We have reported the establishment of a
mitomycin-C (MMC)-resistant
non-small-cell lung-cancer cell line, PC-9/MC4. As determined by an MTT assay, this resistant cell line was found to be 4 times more sensitive to
adriamycin (ADM) than was the parental PC-9. There were no significant differences in sensitivity to
etoposide,
mitoxantrone,
daunomycin,
epirubicin,
pirarubicin, 9-aminoanthracycline or 3'-deamino-3'-morpholino-13-deoxo-10-hydroxy
carminomycin. These data suggest that neither qualitative or quantitative changes in
DNA topoisomerase II nor the enhanced repair of
DNA can explain the differing sensitivity to ADM observed. No significant differences were found in the accumulation of ADM and
glutathione (GSH) in these cell lines. Although total
glutathione-S-transferase (GST) activity in PC-9/MC4 cells was lower than that observed in PC-9 cells and treatment with
ethacrynic acid (EA) reduced sensitivity to ADM in both cell lines, relative resistance was unaffected.

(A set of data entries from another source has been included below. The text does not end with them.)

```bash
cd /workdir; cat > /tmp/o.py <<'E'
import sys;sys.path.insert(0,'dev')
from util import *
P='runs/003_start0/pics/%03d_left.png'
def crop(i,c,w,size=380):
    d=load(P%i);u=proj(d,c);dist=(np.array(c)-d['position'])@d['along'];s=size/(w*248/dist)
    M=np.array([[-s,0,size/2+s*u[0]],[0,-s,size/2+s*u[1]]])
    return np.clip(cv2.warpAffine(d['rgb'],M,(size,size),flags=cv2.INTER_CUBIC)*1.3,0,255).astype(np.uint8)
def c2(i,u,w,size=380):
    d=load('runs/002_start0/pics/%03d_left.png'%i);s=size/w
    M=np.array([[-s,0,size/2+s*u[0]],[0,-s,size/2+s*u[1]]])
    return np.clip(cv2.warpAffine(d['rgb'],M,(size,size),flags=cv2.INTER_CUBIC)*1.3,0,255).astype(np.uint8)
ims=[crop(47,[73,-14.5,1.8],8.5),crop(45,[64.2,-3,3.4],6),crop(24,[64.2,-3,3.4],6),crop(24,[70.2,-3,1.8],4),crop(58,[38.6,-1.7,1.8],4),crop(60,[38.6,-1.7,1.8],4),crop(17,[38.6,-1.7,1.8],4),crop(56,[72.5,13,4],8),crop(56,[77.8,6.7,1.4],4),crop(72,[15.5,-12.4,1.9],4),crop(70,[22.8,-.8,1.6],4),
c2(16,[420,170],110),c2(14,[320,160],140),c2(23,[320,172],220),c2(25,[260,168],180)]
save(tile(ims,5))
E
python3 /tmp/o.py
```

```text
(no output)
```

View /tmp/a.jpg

NADH-cytochrome b5 reductase (B5R) activity in PC-9/MC4 cells showed a 3-fold greater decrease than that in PC-9 cells, and
DT-diaphorase (DTD) activity in PC-9/MC4 cells showed an approximately 200-fold greater decrease than that in PC-9 cells. Addition of
dicumarol, an inhibitor of DTD, decreased the sensitivity of ADM of PC-9 but not of PC-9/MC4. DTD activity in the PC-9 cell line was inhibited by treatment with
dicumarol while in PC-9/MC4 it remained unchanged. These data suggest that
DT-diaphorase is a determinant of sensitivity to ADM in the 2 cell lines.